– Совесть поимей! Ведь не день знакомы, кто тебе здесь больше даст?!
– И що за скотына упрямая, хужей рокив своих… Ладно! Всё! Зговорыл! Двести шестьдесят за всех, и больше ни гроша!
– Трин шэла дам! Детей моих по миру пустишь, чугунок с глазами!
– Твоя детей нет, – ехидно напомнил Илье Малай. – Трин шэла ай жирмас (триста двадцать) за всех.
– Кровохлёб ты, Малай!
– Сам.
– Аллаха на тебя нет!
– Есть. Твоя возьмёт, или ему продаст Малай?
Илья тяжело вздохнул. С ненавистью взглянул на взъерошенного, ещё не сдавшегося Остапа, на косматых степняков, на медно-смуглое, бесстрастное лицо Малая, на его бритую грязную голову и… согласился.
– Только ты пусти посмотреть, а то знаю я вас, нехристей.
– Смотри.
Малай не спеша поднялся и отошёл в сторону. Остап возмущённо заматерился, но Илья, не слушая его, шагнул к завизжавшим при виде чужого неукам, на ходу наматывая на руку лоскут кожи (степняки кусались, как собаки). И в это время сзади, из торговых рядов, донёсся знакомый возмущённый голос:
– Ион, ты ослеп?! Ей ведь сто лет скоро! Ты что же делаешь, татарская морда, что же ты делаешь? Кого продаёшь? Ах, не понимаешь?! Иблис тебя раздери!
Илья опустил руку, повернулся. Повернулись и Малай с Остапом, и татары повставали с земли и повытягивали шеи, стараясь рассмотреть обладательницу пронзительного голоса. Чуть поодаль, у высокой арбы, завешенной верблюжьим войлоком, стоял хорошо знакомый Илье кряжистый, широкоплечий, немолодой молдаванин Ион. Он тоже жил в рыбачьем посёлке, обладал разваливающейся глиняной мазанкой, семьёй из шестнадцати человек, четырьмя коровами, небольшой сыроварней и сивой кобылой Фрумкой, которая неделю назад на двадцать шестом году жизни благополучно издохла. Для Иона кончина Фрумки стала настоящей катастрофой: вся огромная семья жила на доход от продажи сыра и молока. Каждое утро Ион с сыном запрягали кобылу в телегу, грузили её молочными бидонами, головами сыра, тазами с творогом и ехали на Привоз, где у них был свой перекупщик. Небогатая торговля с потерей Фрумки могла совсем сойти на нет, и целую неделю Ион занимал деньги у всего посёлка на новую лошадь.
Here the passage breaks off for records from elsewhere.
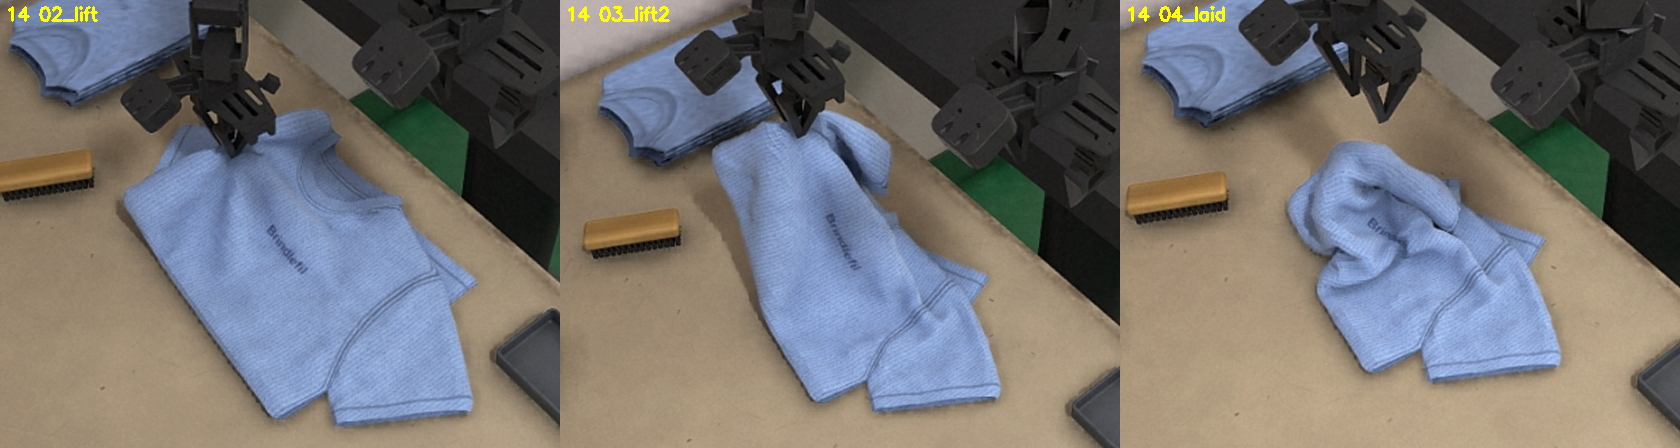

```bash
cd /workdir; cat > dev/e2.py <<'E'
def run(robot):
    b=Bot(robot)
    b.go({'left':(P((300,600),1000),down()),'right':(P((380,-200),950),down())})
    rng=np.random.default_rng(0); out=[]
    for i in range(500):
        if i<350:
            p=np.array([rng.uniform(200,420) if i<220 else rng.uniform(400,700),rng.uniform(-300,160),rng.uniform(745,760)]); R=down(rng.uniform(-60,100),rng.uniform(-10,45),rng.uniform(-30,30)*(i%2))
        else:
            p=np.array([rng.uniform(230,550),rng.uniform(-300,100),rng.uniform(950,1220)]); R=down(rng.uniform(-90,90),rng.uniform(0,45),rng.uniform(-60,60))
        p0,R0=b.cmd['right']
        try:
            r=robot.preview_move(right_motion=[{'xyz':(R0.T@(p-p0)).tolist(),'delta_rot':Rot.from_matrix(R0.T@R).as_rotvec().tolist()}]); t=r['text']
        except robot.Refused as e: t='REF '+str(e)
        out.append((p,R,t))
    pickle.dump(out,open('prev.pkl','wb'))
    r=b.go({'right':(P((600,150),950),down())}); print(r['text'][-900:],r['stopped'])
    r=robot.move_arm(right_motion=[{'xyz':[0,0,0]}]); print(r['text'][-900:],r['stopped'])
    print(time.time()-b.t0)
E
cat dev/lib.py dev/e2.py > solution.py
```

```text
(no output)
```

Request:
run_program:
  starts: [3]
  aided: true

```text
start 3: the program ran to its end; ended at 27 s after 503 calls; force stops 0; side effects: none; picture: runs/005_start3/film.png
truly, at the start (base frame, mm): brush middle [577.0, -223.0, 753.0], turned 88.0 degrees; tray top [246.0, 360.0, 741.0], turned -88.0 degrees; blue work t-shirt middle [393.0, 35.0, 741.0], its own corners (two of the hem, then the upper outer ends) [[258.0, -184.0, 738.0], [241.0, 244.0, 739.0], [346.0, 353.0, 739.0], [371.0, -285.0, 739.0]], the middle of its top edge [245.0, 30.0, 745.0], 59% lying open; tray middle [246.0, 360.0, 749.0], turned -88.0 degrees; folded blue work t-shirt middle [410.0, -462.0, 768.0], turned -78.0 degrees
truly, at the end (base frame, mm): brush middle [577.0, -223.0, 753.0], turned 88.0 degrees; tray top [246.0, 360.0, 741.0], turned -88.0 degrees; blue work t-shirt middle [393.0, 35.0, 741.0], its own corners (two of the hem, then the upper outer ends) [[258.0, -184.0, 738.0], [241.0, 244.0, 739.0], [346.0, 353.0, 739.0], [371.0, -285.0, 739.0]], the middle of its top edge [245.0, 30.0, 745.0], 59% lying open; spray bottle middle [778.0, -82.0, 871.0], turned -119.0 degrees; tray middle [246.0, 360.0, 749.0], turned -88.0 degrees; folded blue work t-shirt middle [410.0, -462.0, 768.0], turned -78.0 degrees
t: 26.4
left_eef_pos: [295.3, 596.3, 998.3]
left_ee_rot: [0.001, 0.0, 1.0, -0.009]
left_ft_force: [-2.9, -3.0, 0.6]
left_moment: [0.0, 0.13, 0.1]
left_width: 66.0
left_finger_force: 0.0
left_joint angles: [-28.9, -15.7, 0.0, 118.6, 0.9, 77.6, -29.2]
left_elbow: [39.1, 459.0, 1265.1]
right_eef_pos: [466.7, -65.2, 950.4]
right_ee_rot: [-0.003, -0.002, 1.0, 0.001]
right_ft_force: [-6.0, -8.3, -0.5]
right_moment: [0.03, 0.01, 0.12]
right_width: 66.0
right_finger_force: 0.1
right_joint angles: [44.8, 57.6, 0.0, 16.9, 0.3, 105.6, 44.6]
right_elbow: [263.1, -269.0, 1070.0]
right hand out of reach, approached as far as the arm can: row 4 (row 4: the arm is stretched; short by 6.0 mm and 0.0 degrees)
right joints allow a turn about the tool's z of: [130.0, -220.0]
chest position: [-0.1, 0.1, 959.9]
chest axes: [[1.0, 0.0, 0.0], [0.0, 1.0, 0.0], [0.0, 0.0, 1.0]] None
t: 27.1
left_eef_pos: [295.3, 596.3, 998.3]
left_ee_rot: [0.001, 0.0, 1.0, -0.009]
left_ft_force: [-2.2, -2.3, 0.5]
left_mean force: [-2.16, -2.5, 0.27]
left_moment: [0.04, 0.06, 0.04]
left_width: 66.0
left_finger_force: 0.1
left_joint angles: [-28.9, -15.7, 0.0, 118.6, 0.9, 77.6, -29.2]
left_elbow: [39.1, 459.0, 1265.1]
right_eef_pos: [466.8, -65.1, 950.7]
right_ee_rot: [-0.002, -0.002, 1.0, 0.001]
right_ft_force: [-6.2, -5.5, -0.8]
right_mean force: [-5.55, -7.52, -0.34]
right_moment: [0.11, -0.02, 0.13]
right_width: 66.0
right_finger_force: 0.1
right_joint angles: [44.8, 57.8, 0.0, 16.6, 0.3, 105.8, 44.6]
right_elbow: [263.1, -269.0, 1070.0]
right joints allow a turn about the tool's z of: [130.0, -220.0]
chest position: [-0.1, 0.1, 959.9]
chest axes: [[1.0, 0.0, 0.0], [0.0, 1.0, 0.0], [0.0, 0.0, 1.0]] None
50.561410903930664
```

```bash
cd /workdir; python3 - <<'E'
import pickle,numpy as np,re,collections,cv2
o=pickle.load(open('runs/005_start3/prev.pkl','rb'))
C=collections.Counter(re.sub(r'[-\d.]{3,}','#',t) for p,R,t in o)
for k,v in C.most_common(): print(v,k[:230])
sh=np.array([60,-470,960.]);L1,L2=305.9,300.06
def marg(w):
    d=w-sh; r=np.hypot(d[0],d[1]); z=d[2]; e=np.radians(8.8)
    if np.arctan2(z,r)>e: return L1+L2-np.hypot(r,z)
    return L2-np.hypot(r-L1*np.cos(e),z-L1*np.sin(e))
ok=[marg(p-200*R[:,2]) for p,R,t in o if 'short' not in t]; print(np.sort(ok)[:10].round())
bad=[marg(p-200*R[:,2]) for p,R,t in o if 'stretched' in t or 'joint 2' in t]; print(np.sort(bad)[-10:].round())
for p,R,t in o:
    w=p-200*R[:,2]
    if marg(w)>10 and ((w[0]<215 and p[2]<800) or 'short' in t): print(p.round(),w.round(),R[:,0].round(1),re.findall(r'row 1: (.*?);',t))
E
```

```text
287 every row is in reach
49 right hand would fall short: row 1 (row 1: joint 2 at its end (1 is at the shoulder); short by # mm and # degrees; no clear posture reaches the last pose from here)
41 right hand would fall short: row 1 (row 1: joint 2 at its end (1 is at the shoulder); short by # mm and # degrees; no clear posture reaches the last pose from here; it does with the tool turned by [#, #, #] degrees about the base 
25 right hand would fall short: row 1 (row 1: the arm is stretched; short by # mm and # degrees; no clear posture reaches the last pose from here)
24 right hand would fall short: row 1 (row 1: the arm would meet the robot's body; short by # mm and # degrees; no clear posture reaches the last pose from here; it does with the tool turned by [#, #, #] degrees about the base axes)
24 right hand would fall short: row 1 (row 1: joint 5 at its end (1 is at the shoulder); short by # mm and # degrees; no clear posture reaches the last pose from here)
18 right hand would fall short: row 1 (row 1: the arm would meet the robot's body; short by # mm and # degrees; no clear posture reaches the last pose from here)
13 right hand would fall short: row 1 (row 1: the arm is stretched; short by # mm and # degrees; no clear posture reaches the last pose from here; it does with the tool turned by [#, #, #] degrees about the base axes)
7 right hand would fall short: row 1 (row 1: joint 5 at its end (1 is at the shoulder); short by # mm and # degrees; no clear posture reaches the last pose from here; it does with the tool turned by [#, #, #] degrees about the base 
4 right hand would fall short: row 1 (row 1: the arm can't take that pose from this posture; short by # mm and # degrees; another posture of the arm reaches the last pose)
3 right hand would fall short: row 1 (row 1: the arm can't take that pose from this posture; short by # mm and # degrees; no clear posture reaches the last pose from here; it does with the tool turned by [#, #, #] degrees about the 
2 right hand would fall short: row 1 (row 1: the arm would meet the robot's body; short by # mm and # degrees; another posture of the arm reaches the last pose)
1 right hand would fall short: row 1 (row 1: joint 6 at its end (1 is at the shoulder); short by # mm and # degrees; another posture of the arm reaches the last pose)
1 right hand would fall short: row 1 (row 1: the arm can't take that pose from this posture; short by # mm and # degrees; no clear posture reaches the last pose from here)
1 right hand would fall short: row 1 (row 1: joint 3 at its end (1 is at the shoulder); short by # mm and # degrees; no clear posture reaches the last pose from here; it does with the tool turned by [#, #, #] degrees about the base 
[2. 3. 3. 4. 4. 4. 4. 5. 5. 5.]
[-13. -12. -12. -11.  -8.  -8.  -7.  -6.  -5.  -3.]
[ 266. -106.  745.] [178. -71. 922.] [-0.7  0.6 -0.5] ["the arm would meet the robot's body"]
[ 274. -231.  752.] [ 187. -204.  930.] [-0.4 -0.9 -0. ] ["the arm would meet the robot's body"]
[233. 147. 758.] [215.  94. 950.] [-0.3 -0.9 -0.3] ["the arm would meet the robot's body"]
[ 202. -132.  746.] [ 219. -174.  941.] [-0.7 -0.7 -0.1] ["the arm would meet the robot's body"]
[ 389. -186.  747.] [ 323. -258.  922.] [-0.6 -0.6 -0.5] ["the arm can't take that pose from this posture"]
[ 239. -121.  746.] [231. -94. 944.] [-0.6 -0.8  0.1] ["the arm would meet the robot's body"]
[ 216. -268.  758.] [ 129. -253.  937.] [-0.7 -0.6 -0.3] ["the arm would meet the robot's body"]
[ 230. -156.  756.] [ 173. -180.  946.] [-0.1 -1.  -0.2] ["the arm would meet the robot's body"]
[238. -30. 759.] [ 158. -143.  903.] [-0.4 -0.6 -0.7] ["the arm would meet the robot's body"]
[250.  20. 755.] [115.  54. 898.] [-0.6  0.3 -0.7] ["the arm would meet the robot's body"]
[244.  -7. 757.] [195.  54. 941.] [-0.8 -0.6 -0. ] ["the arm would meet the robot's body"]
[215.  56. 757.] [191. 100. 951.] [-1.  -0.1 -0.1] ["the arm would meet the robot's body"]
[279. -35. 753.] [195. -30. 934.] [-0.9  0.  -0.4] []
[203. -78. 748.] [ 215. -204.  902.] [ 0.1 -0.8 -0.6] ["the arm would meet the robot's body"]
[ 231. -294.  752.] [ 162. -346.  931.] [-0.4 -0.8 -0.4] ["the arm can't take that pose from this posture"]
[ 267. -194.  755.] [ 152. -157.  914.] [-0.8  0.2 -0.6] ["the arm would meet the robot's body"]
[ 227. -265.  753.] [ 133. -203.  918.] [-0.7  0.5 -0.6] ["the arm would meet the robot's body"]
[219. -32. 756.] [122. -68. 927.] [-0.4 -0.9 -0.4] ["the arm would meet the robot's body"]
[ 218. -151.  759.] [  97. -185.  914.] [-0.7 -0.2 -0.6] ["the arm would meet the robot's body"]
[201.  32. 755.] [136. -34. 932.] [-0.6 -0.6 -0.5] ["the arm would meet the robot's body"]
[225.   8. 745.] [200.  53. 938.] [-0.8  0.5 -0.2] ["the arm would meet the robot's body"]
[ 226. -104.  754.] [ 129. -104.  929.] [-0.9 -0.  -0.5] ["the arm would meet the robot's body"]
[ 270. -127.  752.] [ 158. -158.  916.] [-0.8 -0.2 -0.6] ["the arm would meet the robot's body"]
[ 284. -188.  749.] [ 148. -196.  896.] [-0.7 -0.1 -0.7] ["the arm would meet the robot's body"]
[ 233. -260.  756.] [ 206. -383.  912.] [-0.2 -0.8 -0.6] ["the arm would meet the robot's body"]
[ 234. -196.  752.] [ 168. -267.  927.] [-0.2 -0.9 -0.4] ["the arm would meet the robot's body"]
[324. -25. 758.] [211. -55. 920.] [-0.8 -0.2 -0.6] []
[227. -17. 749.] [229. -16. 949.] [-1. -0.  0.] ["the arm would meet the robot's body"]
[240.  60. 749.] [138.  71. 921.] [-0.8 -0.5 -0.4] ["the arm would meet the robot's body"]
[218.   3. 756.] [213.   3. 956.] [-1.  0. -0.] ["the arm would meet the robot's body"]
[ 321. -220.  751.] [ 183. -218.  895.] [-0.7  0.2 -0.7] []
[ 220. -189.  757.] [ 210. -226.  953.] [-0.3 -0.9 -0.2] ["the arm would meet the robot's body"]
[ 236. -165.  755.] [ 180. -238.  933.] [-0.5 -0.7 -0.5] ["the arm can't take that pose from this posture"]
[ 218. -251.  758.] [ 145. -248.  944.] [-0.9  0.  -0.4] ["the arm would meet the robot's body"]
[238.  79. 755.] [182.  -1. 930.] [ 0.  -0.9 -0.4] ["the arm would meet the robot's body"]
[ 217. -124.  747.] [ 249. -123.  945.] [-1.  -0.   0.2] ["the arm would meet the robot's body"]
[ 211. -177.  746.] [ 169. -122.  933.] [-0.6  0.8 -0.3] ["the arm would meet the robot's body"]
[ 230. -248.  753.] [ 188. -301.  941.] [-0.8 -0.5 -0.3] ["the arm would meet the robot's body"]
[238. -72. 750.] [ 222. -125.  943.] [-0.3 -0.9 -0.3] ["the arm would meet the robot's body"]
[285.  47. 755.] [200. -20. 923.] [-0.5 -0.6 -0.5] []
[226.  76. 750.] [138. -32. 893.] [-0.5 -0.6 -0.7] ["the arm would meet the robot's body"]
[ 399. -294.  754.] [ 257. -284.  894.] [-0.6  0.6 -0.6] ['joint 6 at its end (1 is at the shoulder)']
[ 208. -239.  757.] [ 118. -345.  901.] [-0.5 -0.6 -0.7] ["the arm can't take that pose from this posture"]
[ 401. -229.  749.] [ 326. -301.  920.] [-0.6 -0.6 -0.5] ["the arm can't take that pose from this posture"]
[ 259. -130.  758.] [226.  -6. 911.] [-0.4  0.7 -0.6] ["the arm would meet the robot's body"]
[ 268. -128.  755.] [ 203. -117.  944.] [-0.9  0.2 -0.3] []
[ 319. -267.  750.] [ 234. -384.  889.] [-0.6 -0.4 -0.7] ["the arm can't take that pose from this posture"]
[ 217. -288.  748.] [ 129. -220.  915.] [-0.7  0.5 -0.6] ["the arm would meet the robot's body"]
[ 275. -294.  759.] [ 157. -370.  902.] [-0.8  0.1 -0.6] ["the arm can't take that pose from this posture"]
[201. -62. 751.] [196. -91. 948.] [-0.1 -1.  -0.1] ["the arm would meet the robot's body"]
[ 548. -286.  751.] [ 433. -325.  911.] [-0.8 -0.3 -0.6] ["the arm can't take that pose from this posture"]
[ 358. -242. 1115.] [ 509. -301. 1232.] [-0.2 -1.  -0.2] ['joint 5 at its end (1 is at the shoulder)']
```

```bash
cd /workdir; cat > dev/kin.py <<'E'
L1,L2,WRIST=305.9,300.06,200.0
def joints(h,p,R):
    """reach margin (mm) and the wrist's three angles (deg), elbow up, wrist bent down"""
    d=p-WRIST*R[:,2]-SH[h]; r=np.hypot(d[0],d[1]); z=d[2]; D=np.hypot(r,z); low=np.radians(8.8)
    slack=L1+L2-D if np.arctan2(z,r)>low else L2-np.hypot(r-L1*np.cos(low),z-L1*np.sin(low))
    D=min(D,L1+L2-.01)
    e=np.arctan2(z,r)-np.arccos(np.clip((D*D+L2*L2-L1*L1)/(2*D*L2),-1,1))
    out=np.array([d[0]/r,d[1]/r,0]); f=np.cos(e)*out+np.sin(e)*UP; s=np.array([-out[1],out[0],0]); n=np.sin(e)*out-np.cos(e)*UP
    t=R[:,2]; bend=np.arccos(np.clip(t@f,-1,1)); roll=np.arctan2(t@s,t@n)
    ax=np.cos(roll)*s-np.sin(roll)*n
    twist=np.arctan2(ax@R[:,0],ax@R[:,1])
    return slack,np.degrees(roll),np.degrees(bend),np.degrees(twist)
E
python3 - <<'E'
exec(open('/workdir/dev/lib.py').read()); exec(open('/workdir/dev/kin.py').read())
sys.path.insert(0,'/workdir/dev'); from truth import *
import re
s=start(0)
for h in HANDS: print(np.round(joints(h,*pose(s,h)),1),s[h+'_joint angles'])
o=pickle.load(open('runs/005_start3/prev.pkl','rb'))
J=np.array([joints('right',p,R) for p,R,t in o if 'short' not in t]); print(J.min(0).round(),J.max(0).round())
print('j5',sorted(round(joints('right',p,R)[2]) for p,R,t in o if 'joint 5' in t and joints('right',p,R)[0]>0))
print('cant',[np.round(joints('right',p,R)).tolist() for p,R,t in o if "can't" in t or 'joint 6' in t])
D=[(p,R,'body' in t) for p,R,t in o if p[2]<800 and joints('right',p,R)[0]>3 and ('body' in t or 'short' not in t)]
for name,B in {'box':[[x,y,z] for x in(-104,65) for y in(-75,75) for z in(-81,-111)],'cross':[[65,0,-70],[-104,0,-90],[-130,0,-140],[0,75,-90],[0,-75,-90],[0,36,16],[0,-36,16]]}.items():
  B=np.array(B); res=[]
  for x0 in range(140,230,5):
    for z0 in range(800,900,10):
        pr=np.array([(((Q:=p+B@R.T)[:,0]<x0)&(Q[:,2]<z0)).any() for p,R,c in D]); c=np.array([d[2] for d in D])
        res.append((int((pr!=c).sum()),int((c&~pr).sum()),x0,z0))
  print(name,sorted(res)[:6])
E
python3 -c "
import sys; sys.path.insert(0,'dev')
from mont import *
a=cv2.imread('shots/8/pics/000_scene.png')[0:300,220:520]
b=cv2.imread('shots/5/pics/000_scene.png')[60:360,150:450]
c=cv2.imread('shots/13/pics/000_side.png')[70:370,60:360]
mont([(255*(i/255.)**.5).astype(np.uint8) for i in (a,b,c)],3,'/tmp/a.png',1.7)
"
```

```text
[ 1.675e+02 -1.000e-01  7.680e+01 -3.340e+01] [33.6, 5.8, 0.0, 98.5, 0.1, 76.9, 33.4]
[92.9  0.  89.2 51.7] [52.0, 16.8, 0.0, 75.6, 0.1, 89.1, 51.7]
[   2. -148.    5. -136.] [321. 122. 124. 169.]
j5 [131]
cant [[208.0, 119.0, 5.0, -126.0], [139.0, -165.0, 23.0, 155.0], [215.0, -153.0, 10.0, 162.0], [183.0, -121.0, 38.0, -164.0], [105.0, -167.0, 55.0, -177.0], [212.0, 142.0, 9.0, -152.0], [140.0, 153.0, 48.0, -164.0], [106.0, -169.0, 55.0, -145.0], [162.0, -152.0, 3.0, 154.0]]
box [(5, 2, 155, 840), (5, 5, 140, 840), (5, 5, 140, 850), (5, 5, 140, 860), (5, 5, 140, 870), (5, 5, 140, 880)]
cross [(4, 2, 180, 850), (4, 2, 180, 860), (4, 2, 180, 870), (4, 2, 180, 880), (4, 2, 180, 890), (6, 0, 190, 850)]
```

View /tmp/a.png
Половину нужной суммы дала Роза – как ни пытался Илья ей помешать, рубль – сам Илья, остальное кое-как наскребли у рыбаков, и сейчас Ион, сбив с потного лба на затылок барашковую шапку, с которой не расставался в самую страшную жару, торговал у молодого татарина гнедую пузатую кобылу. Полуголый, чёрный от загара и грязи, блестящий от пота мальчишка-татарин мелким бесом вертелся вокруг лошади, доказывая недоверчиво хмурящемуся Иону, что коню семь лет, что он в крепком теле, совсем здоров, мало ходил в упряжке и «шибко быстро бежат». Илье было достаточно одного взгляда на татарский товар, чтобы убедиться, что коню лет двадцать и что он упадёт в оглоблях через две версты чистого хода. Видимо, то же самое обнаружила и Роза, успевшая продать еврею Янкелю своих бычков и собственной персоной явившаяся на Староконный рынок для наведения порядка.